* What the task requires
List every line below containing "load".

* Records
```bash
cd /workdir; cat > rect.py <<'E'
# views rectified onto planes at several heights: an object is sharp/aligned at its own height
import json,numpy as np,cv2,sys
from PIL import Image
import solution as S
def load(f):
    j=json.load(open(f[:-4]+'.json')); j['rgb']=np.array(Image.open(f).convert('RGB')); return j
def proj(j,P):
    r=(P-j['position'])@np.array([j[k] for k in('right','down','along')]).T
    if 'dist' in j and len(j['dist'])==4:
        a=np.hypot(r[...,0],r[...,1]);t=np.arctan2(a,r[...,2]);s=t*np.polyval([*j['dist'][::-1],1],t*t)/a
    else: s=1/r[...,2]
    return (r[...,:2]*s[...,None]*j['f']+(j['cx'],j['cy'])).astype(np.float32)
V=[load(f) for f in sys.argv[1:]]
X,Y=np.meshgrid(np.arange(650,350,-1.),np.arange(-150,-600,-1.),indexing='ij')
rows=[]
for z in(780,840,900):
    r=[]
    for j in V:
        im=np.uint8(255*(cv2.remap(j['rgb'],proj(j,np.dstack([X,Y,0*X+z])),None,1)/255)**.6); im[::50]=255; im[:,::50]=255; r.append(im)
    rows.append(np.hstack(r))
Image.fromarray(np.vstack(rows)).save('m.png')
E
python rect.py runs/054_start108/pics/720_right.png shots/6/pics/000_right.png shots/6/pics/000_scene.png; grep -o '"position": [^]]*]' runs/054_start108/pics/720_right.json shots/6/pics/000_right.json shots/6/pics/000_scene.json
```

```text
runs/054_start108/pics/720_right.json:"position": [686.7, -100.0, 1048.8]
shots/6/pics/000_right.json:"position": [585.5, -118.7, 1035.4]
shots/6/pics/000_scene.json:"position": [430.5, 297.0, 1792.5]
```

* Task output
def load(f):
    j=json.load(open(f[:-4]+'.json')); j['rgb']=np.array(Image.open(f).convert('RGB')); return j
V=[load(f) for f in sys.argv[1:]]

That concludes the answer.